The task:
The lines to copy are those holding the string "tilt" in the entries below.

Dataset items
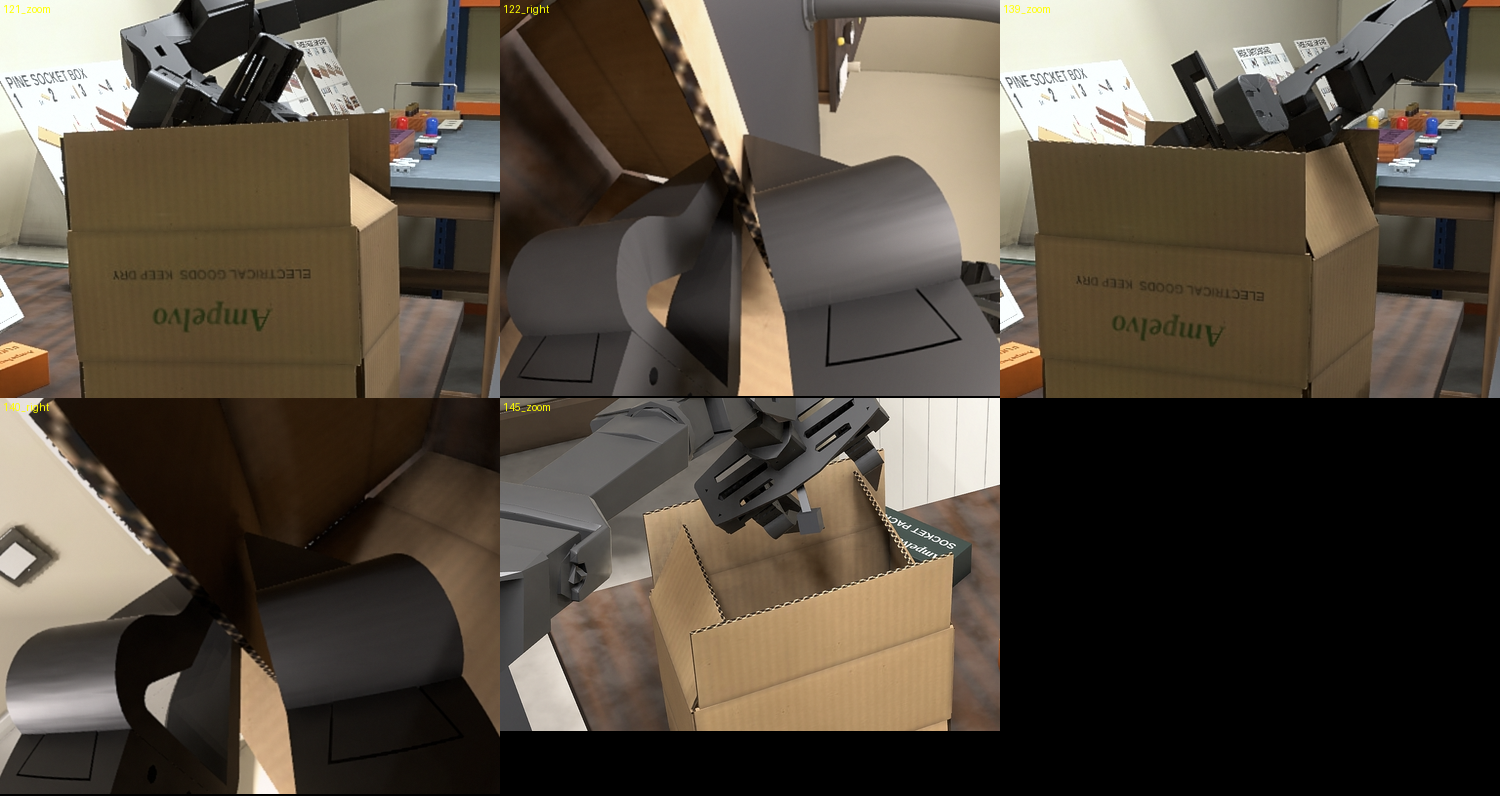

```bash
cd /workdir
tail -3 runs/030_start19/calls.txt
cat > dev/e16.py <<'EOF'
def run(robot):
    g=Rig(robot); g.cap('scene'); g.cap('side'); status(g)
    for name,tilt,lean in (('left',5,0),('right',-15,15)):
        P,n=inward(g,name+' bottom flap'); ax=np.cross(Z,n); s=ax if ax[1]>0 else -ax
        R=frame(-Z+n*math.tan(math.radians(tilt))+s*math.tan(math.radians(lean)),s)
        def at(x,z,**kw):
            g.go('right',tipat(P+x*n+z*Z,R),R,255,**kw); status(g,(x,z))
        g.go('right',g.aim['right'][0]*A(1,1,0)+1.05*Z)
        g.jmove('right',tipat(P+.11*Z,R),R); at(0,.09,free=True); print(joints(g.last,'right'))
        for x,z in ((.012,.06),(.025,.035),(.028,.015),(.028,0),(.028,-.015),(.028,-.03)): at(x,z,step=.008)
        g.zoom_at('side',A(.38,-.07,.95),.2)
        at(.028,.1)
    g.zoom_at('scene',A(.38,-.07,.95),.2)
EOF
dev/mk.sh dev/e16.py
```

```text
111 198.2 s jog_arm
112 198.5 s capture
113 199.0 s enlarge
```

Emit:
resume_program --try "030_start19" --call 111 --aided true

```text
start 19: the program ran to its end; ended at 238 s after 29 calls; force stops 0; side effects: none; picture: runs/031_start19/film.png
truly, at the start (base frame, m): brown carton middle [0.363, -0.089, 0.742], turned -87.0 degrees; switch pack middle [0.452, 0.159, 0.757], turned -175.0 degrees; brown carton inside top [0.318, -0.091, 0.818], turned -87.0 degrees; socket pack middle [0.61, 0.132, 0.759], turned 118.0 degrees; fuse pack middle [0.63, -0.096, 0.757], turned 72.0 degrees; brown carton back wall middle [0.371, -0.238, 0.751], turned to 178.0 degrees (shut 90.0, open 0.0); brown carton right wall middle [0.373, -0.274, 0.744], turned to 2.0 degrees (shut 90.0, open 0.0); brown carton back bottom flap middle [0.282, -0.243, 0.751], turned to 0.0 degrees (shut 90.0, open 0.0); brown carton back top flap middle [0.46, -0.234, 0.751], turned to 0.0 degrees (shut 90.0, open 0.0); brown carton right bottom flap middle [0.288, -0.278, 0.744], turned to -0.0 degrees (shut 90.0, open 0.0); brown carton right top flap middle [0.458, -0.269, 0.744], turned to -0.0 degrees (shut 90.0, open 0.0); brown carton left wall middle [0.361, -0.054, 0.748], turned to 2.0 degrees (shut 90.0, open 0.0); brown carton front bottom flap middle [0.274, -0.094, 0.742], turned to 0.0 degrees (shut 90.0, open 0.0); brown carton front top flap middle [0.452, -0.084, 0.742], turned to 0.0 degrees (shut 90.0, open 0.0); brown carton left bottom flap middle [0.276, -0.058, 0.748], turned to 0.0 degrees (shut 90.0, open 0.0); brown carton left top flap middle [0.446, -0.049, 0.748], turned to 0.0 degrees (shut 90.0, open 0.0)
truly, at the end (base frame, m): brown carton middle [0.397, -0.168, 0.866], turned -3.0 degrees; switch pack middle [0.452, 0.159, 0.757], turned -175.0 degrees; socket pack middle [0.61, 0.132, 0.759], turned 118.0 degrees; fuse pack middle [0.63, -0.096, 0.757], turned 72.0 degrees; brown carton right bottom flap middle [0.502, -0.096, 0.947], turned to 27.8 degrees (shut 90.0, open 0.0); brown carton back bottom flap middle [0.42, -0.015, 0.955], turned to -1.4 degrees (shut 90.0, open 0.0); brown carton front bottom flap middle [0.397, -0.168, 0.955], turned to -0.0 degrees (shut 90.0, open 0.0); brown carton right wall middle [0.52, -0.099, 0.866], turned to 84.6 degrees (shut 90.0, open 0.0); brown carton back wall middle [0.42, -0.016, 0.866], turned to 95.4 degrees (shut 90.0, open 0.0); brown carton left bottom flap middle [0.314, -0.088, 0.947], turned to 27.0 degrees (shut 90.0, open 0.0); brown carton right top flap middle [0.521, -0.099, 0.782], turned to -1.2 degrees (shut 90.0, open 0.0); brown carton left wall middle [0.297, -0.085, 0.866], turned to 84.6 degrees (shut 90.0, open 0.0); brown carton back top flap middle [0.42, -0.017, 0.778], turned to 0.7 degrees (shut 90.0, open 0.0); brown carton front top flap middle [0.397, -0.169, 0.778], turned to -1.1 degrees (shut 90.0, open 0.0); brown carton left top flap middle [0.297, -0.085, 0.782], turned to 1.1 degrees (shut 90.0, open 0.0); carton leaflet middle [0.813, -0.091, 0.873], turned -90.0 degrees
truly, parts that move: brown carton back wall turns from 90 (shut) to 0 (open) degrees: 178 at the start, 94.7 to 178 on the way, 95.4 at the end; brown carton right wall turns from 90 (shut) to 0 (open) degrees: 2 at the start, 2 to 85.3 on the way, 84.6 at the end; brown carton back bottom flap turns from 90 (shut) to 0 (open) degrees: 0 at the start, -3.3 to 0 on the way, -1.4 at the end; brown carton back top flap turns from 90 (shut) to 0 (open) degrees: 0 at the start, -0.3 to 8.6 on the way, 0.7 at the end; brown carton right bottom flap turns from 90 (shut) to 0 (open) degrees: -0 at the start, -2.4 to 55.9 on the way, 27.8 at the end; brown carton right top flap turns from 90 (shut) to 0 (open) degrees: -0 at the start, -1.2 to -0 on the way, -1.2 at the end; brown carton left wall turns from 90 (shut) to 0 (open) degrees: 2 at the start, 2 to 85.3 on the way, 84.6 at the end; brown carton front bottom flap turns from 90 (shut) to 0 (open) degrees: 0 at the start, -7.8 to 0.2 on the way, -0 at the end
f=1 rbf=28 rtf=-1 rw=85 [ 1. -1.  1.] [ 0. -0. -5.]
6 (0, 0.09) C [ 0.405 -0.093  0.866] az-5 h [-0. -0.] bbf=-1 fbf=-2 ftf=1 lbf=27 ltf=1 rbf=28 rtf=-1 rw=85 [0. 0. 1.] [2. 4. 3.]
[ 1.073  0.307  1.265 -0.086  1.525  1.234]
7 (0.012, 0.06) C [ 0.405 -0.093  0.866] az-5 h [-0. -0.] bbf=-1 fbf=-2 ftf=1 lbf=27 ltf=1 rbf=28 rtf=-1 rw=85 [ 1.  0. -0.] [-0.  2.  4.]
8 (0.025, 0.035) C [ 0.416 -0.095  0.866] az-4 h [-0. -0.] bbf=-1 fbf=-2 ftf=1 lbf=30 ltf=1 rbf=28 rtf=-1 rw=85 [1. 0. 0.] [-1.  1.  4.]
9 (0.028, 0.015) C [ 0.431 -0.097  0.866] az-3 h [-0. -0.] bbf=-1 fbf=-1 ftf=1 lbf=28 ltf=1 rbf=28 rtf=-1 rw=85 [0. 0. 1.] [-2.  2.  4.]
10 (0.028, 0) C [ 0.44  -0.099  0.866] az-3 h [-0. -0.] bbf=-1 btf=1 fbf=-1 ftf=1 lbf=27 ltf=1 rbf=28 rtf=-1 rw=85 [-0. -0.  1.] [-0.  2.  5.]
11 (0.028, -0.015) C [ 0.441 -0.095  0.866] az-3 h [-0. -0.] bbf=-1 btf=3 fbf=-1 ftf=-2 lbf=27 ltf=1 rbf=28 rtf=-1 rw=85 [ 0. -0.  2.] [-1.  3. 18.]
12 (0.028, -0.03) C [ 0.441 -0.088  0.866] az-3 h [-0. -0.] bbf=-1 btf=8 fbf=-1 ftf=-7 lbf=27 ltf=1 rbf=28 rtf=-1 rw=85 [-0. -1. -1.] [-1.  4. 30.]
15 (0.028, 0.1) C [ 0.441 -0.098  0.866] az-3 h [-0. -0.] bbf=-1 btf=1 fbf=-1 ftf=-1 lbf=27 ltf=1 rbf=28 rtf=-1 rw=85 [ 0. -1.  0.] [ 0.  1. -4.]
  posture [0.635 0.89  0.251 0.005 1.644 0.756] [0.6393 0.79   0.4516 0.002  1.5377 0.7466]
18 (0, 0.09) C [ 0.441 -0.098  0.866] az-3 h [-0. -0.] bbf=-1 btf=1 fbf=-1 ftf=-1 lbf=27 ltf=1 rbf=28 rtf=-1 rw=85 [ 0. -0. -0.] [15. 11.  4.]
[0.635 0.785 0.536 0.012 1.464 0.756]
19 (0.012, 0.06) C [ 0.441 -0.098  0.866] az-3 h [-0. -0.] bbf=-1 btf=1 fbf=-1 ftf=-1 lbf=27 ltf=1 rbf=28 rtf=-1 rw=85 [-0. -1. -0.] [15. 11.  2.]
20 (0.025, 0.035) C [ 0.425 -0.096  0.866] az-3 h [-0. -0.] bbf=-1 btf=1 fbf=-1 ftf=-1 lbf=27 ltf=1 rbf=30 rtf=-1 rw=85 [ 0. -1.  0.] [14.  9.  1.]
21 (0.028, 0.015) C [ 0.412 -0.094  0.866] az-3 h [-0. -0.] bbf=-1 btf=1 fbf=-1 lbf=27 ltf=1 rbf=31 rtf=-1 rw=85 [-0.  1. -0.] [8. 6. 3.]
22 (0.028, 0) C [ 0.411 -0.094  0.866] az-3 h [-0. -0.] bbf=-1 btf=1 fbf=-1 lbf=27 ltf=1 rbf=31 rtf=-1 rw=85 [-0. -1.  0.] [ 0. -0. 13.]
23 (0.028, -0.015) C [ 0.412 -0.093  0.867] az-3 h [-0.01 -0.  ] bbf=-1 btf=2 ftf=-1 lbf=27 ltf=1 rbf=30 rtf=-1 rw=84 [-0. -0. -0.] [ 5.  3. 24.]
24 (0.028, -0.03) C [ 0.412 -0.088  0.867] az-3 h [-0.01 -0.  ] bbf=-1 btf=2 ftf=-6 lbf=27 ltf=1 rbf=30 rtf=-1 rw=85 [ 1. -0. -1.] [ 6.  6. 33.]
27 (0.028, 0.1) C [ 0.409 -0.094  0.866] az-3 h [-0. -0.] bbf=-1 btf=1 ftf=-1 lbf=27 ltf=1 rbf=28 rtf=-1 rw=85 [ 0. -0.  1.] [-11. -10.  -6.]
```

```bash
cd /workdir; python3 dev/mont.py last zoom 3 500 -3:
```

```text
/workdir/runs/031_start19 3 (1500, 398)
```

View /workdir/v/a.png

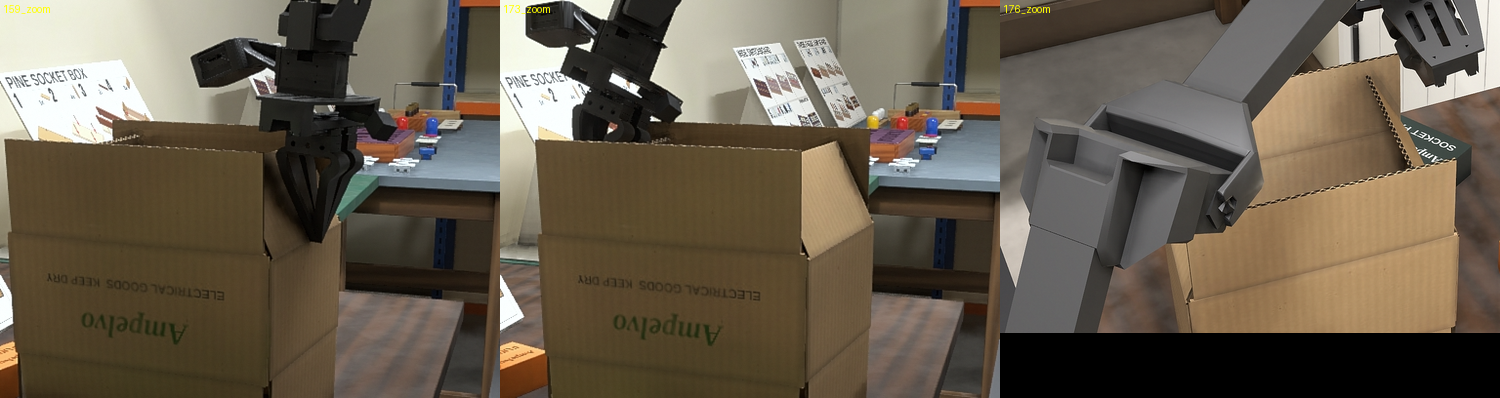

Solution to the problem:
    for name,tilt,lean in (('left',5,0),('right',-15,15)):
        R=frame(-Z+n*math.tan(math.radians(tilt))+s*math.tan(math.radians(lean)),s)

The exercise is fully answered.